Он был невысок ростом и немножко сутуловат, вероятно, от привычки ходить, потупив голову. Лицо его не походило на безжизненно-плоские или полные залихватской ноздревской удали лица большинства наших помещиков. Оно дышало умом, с оттенком едва заметной иронии. Человек этот мыслил: о том свидетельствовали его большие, сиявшие тихим блеском глаза. Он был невозмутимо кроток: это особенно выражалось в его улыбке, хотя улыбался он редко, сохраняя равновесие и спокойствие во всех своих действиях. Но общему благородству и внутреннему изяществу его особы нелепо противоречил странный цинизм его прикладной внешности, то есть одежды. Он носил всегда один и тот же нанковый сюртук, испачканный табаком, покрытый всевозможными пятнами, засаленный и потертый до крайности. К тому же сюртук этот был постоянно растегнут, обнаруживая рубашку, в свою очередь расходившуюся на груди. Это сильно поражало мое детское стыдливое чувство. Верно для симметрии, и широкий бант его панталон никогда не застегивался как следует. На боку у Григория Федоровича болтался повешенный через плечо большой безобразный мешок, который он называл кисетом; во рту торчала трубка, оставляемая им только, когда он спал или ел.

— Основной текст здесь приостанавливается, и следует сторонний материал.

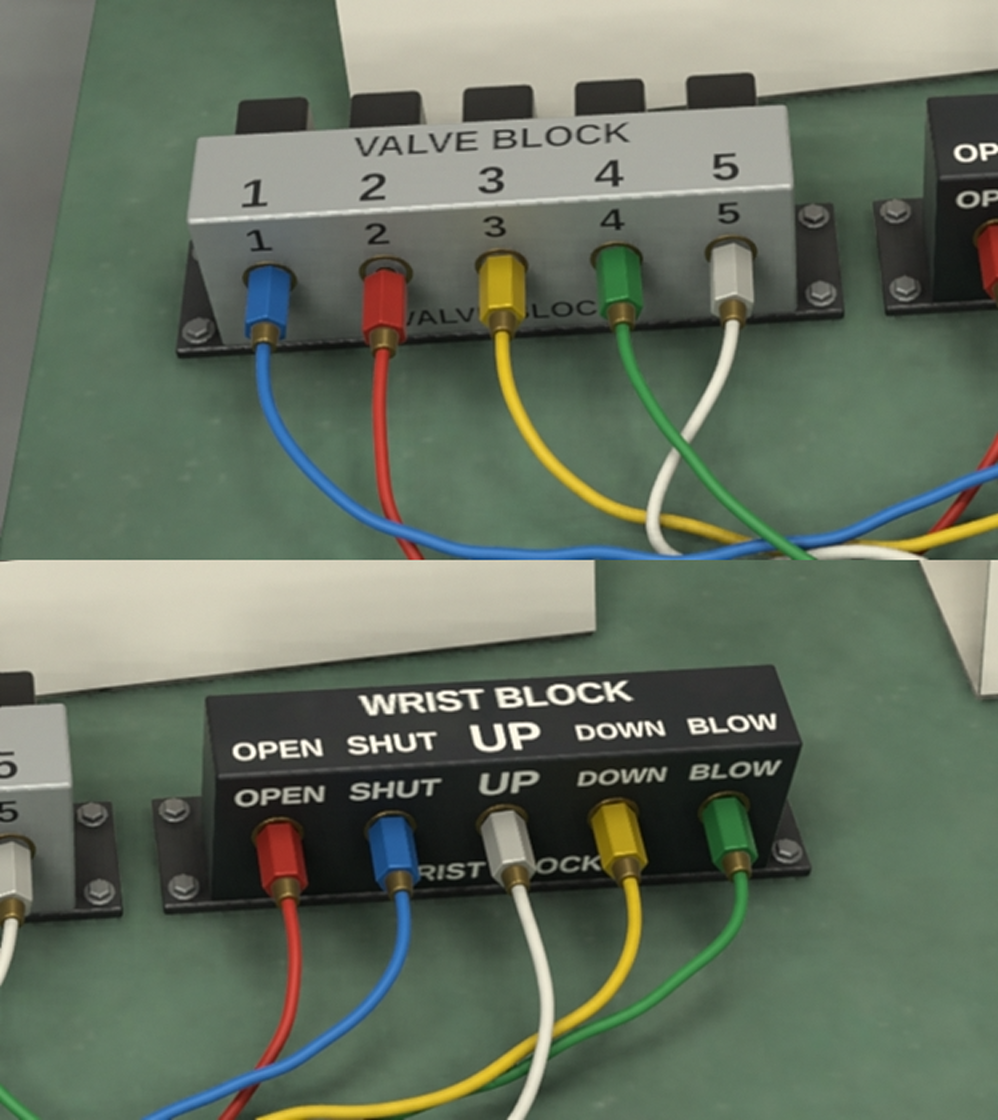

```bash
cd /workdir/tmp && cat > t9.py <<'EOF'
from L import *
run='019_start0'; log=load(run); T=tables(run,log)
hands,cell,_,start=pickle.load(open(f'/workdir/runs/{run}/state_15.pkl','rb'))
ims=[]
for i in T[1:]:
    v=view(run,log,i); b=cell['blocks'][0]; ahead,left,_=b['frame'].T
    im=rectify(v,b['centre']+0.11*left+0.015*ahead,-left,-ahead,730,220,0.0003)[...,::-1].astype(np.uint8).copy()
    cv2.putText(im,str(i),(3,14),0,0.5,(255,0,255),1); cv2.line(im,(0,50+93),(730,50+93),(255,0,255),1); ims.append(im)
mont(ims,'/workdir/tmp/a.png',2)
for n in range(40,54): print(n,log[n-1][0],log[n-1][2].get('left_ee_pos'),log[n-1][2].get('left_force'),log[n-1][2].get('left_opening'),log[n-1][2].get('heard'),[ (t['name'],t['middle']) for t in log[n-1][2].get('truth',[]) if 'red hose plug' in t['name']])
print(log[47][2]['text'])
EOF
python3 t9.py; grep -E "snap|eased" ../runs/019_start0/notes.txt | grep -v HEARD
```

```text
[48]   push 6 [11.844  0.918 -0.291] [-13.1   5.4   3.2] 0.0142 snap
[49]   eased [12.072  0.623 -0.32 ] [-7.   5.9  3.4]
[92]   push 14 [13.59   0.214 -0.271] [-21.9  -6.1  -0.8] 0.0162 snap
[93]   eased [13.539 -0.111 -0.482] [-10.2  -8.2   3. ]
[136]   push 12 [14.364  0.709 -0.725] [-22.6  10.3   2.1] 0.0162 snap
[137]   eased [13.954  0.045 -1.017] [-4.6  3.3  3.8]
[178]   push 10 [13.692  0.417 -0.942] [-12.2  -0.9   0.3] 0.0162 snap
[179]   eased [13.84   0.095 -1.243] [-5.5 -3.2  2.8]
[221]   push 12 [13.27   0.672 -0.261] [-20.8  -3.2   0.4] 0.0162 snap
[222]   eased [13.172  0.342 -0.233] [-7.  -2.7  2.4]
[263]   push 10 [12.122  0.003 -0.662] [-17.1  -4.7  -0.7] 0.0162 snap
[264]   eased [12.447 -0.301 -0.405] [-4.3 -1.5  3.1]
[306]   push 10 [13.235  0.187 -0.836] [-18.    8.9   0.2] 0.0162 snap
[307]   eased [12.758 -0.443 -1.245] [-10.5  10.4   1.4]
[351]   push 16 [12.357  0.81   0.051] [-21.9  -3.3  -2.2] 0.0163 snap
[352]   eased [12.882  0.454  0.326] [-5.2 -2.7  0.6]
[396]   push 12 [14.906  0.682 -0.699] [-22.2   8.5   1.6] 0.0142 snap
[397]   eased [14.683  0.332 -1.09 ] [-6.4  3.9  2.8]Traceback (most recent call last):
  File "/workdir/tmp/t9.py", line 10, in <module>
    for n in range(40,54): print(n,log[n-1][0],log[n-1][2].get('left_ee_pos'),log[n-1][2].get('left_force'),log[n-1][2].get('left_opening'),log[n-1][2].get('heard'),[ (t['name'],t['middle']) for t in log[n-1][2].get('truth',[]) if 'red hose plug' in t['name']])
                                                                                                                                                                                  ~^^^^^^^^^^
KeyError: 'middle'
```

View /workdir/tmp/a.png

Судя по одежде, вы подумали бы, что перед вами какой-нибудь Плюшкин, скупость которого перешла за границы приличий и здравого смысла. А между тем он был щедр, вовсе не способен на мелочную расчетливость и во всем, кроме собственной личности, соблюдал чистоту и любил изящество, комфорт. Люди его были одеты и содержимы на редкость, дом убран нероскошно, но вполне прилично. Сад, который он сам развел, был расположен с большим вкусом. Все окружающее свидетельствовало о высокой степени развития помещика, стоявшего неизмеримо выше своих собратьев во всем, исключая неряшливого отношения к собственной особе. Тем страннее поражало последнее, что Татарчуков был очень расположен к прекрасному полу. Старость не мешала ему предаваться любовным похождениям. Он любил разнообразие в них и сохранил слабость к женщинам до самой смерти, а умер он восьмидесяти лет.
На семьдесят втором или третьем году он вторично женился на молодой, привлекательной баронессе Вольф и имел от нее дочь. От первой жены у него были две дочери и три сына. Из них один находился на военной службе, другой учился в московском университете, третий, мальчик лет тринадцати, готовился поступить в какое-то учебное заведение.
Имение Григория Федоровича состояло из шестисот душ вместо тысячи, которую он должен был получить по смерти отца. Марья Федоровна успела оттягать от него четыреста душ — обстоятельство, к которому он относился стоически. Сестры он не любил, но не потому, что она его ограбила, а потому, что составляла полную противоположность ему по сердцу и понятиям. Григорий Федорович был доволен своим положением, и, что еще важнее, все были довольны им. Крестьяне обожали его: вокруг него всем жилось хорошо и привольно. Не было примера, чтобы он кого-нибудь обидел. С редкой в то время сознательностью и добросовестностью он не раз говаривал моему отцу: «Крестьяне ничем не обязаны мне; напротив, я им всем обязан, так как живу их трудом».
Татарчуков не мечтал ни о каких преобразованиях, потому что при коренном грехе нашего тогдашнего общественного строя он вполне понимал их невозможность и был убежден, что всякая частная мера, направленная к этой цели, будет парализована основным государственным началом.
При таком порядке вещей он считал возможным одно: так сказать, текущее, личное добро в кругу, доступном его влиянию, и делал его благородно, бескорыстно, не уставая, не раздражаясь неблагодарностью, если она встречалась, не ожидая ни от кого похвал.
Григорий Федорович недолго служил на государственной службе и вышел в отставку с чином прапорщика. В нем ни на каплю не было честолюбия.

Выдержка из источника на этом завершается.